Study 2 – statistical significance testing
Because we were testing for the same direction in the pattern of results as was observed in Study 1 (i.e., more idiosyncratic representations of celebrities for lonelier individuals, and moderation by consensus such that higher consensus is associated with greater idiosyncrasy for lonelier individuals), we report one-tailed p values for all analyses testing these hypotheses. For all other tests (e.g., control analyses), we report two-tailed p values.
Preregistration
The studies and associated analyses reported herein were not preregistered.
Results
Study 1 A – regions of interest
In Study 1 A, we tested the a priori hypothesis that lonelier individuals are more idiosyncratic in their neural representations of celebrities, both compared to other individuals and to group-consensus neural representations. We also explored the possibility that this association is moderated by the degree of consensus surrounding the group’s neural representations of a given celebrity. As noted in the introduction, the consensus surrounding how these celebrities are perceived is part of the reason why straying from these commonly held views carries implications for one’s general sense of belonging. The less you see the world in ways that everyone else agrees with, the lonelier you may feel. Thus, we expected that the association between loneliness and more idiosyncratic neural representations of celebrities would be especially strong for those celebrities who were more similarly represented across the sample.
Our sample consisted of 40 participants who completed a trait evaluation task for the same set of five celebrities while undergoing fMRI: Ellen DeGeneres, Kim Kardashian, Justin Bieber, Barack Obama, and Mark Zuckerberg. These celebrities were selected because of their extremely high levels of popularity as determined by Wikipedia search frequencies in prior work assessing shared cultural knowledge3. In the task, participants saw the name of a celebrity above a trait adjective and made a judgment as to how well that word described that person for 50 different trait adjectives. Reliability-based voxel selection39 was implemented to identify regions of the brain in which information about people is reliably represented (see methods section and Supplementary Fig. 4 for details). This process yielded two regions of interest (ROI), a 208-voxel ROI in the medial prefrontal cortex (MPFC) and a 525-voxel ROI in the precuneus (PC)/posterior cingulate cortex (PCC), consistent with prior research implicating these regions in representing person knowledge20,42,43.
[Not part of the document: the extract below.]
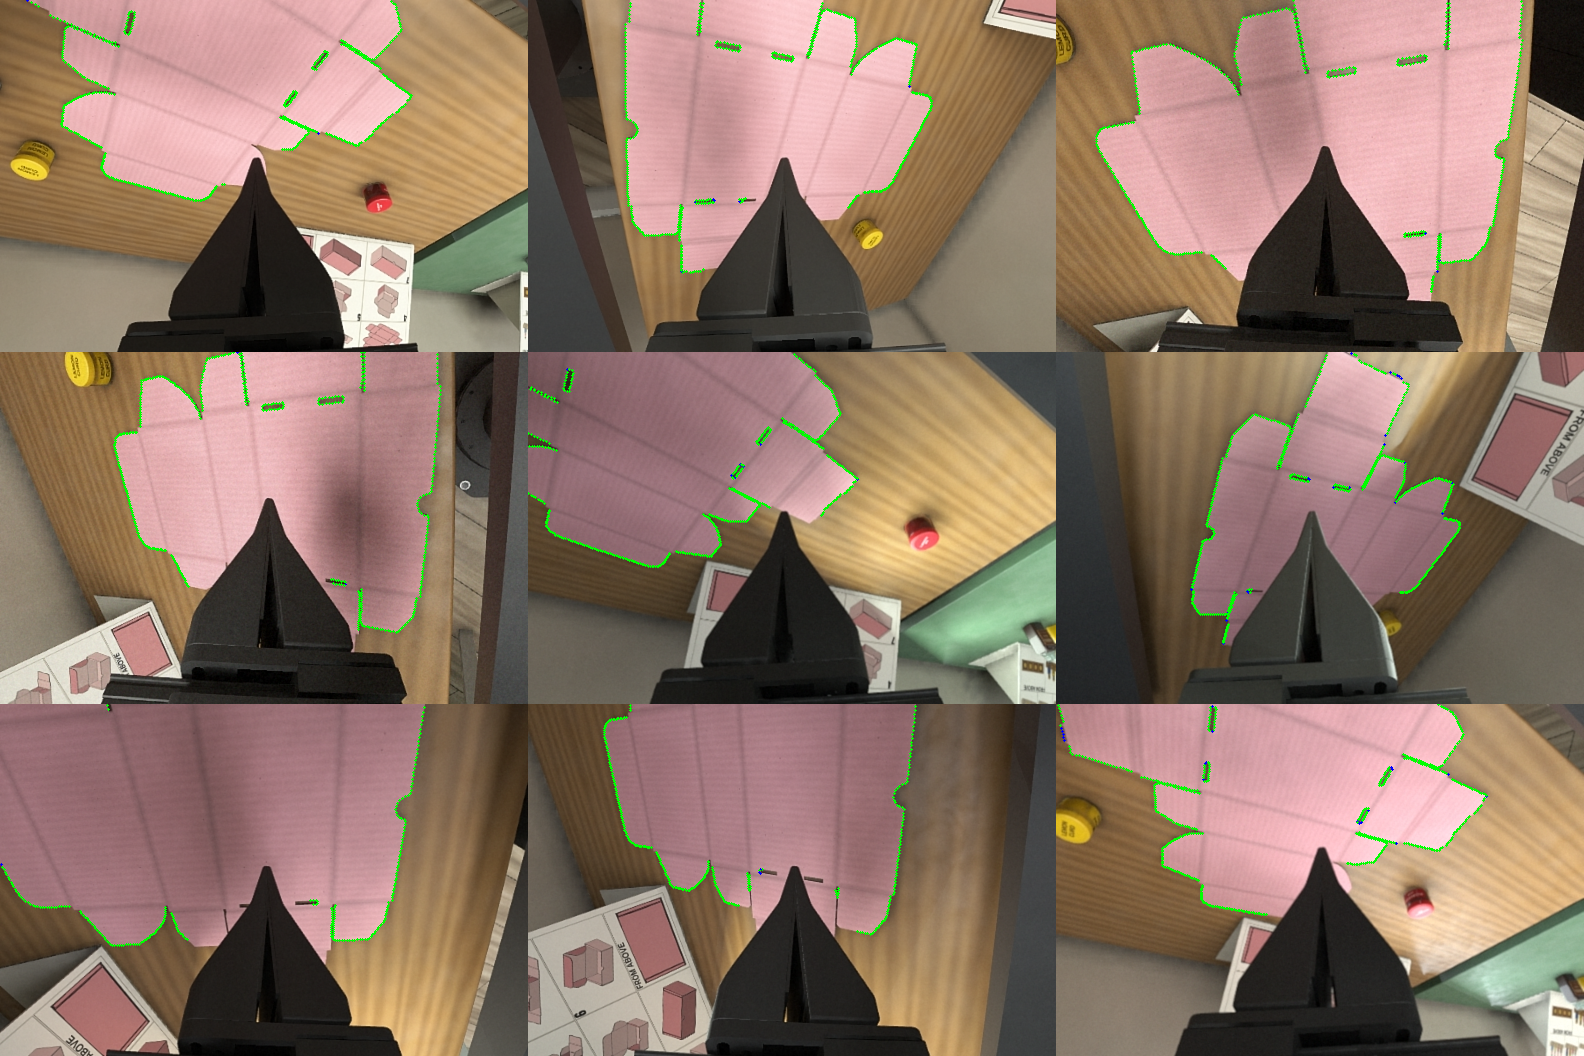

Study 1 A – pairwise similarity in neural representations of celebrities
We first examined the Anna Karenina model, which tested whether neural representations of celebrities were especially dissimilar for lonelier participants relative to both other lonely participants and less lonely participants. Neural representational similarity was calculated by vectorizing the pattern of neural activity associated with a celebrity in each ROI for each participant and then computing the Pearson correlation between these vectors for every possible pair of participants (i.e., pairwise neural similarity). Loneliness was modeled as each pair’s mean loneliness score. Consistent with our hypotheses, the results of a linear mixed-effects analysis indicated that greater mean loneliness scores were associated with decreased pairwise neural similarity in the MPFC (β = −0.15, SE = 0.05, t(39) = 2.95, p = 0.003, 95% CI = −0.24 to −0.04). This was not the case, however, in the PC/PCC (β = 0.06, SE = 0.07, t(38) = 0.91, p = 0.82, 95% CI = −0.07 to 0.20). So far, results indicate lonelier participants’ neural representations of celebrities in the MPFC are particularly idiosyncratic. The top portion of Fig. 2 depicts this pattern of results for one of the target celebrities, Ellen DeGeneres.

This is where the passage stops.